«Ho scritto email certificate anche al ministro della Salute Roberto Speranza e telefonato ovunque, ma la nostra situazione è sempre uguale. Siamo abbandonati e costretti a vivere chiusi in camera». Alessio Spina, autista soccorritore della Seus 118 e sindacalista Cisl, vorrebbe tornare a fare il suo lavoro. Stesso discorso per la moglie Patrizia, pure lei impegnata nei turni in ambulanza. Dal 14 novembre per questa coppia e per le tre figlie è iniziato una sorta di calvario. Catapultati in un limbo di inefficienza talmente grande da fare passare quasi in secondo piano la positività al Covid-19 di Alessio, della moglie e della figlia più grande. Per raccontare l’ennesima storia di abbandono di pazienti residenti in provincia di Catania e infetti dal coronavirus bisogna riportare indietro il calendario proprio al 14 novembre scorso.

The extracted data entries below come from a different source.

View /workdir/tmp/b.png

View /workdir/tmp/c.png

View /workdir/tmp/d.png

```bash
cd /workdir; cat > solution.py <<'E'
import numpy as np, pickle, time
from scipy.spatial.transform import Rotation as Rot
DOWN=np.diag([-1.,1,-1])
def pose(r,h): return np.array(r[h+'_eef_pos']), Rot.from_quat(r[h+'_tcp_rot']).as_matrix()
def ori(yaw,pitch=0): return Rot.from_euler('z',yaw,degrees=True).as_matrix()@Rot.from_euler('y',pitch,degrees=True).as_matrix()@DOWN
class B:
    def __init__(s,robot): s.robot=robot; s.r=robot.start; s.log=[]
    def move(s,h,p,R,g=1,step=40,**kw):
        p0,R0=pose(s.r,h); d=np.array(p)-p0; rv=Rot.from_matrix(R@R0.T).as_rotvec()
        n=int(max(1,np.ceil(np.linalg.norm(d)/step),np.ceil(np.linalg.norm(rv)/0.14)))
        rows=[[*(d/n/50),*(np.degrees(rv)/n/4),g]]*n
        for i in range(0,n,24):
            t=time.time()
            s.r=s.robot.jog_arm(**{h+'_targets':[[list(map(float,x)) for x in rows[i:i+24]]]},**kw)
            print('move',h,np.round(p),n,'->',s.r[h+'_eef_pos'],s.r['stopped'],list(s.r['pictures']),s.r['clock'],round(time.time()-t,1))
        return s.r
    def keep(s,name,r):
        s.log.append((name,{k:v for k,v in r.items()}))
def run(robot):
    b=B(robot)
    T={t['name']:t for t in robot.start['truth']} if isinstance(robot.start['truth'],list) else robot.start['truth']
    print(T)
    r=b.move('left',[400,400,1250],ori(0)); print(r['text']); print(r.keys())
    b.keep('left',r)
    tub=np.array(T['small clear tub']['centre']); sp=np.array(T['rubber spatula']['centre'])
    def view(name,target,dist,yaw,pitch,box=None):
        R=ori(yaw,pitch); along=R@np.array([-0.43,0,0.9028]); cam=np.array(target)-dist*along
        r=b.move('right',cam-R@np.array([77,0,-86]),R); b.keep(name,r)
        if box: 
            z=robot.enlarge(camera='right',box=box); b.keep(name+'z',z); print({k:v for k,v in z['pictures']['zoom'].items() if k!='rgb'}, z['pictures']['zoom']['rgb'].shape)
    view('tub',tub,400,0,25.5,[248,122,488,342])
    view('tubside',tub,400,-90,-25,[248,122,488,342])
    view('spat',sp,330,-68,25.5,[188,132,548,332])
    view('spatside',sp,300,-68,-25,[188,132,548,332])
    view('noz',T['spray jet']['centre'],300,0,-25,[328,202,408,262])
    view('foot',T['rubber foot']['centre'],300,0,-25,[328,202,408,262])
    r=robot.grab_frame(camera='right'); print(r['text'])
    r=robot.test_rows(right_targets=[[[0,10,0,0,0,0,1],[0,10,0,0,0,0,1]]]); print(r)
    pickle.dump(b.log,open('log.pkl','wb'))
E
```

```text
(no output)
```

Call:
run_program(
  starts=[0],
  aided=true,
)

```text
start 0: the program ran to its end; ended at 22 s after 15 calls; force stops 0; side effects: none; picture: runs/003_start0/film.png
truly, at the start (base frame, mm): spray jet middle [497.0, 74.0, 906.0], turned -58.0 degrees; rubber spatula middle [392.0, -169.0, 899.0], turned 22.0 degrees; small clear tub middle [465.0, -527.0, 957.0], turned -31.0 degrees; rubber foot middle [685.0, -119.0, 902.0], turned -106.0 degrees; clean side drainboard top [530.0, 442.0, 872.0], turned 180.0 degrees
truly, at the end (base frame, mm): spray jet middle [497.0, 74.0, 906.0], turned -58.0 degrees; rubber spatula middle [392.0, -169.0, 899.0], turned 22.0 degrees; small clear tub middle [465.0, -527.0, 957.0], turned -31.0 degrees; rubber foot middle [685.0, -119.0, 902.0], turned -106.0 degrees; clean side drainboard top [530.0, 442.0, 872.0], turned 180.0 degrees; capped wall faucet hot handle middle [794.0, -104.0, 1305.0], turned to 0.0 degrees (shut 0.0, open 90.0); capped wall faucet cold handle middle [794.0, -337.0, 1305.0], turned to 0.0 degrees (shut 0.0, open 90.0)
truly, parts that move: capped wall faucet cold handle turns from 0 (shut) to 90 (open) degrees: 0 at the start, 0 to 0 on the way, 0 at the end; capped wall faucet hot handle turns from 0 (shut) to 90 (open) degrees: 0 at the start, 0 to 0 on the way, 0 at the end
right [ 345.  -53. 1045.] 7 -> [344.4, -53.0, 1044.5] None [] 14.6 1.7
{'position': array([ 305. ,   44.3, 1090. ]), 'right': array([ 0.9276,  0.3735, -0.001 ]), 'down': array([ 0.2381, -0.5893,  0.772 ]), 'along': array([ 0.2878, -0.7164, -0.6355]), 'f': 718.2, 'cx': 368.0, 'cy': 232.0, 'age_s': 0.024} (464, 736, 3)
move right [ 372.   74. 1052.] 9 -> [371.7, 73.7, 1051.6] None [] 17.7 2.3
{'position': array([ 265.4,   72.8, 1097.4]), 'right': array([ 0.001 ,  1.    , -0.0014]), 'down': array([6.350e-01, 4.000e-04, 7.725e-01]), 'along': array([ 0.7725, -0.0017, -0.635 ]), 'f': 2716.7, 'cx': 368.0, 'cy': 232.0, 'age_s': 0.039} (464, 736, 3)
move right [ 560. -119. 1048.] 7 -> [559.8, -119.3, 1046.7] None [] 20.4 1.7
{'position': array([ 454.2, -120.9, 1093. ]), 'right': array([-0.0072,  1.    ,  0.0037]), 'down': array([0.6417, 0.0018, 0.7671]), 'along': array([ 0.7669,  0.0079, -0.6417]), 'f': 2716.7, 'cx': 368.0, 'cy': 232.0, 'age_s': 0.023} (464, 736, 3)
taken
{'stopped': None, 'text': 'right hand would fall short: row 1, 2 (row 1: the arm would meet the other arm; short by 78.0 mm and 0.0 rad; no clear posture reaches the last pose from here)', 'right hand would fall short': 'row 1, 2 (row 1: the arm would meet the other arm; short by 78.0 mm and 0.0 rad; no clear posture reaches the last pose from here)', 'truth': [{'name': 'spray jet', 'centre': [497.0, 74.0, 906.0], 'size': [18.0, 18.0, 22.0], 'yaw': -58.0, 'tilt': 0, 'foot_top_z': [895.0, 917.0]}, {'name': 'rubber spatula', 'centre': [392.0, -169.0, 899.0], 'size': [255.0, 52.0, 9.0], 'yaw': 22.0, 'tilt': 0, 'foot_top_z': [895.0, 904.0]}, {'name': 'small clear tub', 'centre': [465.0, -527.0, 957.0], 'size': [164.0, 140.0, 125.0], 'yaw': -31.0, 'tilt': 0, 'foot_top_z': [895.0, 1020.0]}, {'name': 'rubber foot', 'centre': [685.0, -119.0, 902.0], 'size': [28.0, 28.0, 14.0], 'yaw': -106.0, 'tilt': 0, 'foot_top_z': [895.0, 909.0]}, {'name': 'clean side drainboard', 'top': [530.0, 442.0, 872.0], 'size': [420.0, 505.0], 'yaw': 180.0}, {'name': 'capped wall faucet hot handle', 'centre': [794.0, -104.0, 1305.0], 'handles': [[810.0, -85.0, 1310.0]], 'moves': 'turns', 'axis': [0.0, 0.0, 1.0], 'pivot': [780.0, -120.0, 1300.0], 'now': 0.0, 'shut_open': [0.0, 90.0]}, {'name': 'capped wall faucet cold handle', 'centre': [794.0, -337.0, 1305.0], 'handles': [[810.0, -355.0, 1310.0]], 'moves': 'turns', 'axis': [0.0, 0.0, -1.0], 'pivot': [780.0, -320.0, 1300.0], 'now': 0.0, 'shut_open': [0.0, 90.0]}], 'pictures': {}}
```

«Quel giorno ci rechiamo al Pronto soccorso dell’ospedale di Acireale – racconta Alessio a MeridioNews -. Mia moglie non stava bene e le viene fatto il test rapido con esito positivo» Subito dopo, come da procedura, la donna viene sottoposta a tampone molecolare, l’unico con un elevato grado di affidabilità ma che deve essere processato in laboratorio e che quindi richiede, sulla carta, qualche giorno di attesa. La coppia – con Alessio pure lui sottoposto al rapido ma risultato negativo – viene mandata a casa in isolamento domiciliare. «Ho fatto presente che insieme a me e mia moglie vivono le tre figlie – spiega – e quindi mi hanno detto di procedere con il test anche nei loro confronti». Così viene fatto, tramite privati, e il risultato è uguale a quello dell’uomo: tutte e tre negative. Per la famiglia inizia così la convivenza con una persona infetta. «Mia moglie è rimasta isolata in una stanza, mentre il resto della famiglia adoperavamo mascherine FFP2 e visiere». Lo spartito però cambia dopo appena quattro giorni.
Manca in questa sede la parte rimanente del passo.